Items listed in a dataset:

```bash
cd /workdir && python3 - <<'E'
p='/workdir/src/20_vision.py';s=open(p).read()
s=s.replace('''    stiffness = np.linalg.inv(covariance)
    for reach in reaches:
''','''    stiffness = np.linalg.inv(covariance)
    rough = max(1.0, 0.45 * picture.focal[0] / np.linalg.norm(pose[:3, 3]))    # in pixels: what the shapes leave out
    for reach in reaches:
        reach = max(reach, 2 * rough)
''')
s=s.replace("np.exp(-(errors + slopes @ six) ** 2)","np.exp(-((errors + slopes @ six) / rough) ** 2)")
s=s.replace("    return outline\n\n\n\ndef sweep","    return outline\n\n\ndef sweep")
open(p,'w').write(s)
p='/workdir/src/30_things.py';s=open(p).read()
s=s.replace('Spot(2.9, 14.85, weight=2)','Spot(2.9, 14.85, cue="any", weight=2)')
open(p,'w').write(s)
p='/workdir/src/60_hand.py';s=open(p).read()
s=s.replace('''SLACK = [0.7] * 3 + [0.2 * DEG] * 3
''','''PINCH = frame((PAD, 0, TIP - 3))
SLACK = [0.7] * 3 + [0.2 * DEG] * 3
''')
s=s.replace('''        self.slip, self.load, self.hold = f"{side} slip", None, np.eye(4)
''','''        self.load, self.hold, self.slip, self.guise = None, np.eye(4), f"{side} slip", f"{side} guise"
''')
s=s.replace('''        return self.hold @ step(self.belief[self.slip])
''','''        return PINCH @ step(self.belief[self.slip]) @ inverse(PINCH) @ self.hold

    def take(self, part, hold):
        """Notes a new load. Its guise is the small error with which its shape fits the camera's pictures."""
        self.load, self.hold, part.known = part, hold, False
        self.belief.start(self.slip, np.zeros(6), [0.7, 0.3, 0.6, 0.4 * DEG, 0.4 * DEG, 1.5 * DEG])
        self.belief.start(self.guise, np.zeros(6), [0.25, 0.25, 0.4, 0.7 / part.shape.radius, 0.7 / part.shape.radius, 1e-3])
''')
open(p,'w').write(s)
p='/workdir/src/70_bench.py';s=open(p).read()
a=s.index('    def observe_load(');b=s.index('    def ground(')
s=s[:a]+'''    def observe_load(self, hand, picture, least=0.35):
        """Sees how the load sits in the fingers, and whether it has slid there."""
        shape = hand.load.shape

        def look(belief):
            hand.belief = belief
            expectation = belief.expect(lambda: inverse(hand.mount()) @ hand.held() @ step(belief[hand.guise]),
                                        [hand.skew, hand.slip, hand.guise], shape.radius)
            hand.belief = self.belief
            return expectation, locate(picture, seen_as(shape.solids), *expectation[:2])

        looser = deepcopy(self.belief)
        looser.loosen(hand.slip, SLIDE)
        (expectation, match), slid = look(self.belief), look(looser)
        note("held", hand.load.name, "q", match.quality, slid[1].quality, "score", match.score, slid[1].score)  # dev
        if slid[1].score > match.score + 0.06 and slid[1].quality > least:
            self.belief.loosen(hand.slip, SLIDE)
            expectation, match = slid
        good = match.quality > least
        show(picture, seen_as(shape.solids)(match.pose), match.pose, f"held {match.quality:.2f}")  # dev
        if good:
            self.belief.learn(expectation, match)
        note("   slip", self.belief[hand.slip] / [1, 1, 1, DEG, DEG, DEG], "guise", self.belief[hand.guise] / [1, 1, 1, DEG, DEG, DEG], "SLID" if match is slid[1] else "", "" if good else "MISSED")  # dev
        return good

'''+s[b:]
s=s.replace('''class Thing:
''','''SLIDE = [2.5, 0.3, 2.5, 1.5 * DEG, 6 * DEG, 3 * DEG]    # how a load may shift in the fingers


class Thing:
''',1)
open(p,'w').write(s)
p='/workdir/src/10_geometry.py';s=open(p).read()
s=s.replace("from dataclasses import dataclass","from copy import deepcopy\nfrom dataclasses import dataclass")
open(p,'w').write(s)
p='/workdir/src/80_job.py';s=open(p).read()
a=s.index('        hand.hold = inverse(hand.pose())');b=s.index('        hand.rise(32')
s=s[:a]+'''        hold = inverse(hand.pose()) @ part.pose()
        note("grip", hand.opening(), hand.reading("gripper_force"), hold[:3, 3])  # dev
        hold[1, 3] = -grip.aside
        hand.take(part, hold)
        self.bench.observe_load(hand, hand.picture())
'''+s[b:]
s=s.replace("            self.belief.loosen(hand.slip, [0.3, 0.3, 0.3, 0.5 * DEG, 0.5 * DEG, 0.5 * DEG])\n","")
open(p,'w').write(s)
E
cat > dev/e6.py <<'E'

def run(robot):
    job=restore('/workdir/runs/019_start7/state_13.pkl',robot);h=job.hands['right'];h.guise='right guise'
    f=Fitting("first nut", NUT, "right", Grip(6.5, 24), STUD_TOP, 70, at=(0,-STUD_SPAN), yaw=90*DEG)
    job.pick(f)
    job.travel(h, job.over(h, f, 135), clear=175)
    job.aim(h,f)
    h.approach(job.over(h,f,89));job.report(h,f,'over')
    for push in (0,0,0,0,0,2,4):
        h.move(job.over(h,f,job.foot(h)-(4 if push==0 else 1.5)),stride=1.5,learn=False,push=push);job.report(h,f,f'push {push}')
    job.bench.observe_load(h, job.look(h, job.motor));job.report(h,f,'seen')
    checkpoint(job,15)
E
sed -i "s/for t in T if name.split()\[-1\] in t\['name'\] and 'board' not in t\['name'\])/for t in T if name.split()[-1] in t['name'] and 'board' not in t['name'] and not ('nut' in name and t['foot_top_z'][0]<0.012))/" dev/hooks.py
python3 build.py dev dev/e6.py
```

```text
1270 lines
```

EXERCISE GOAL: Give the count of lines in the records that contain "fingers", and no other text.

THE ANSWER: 2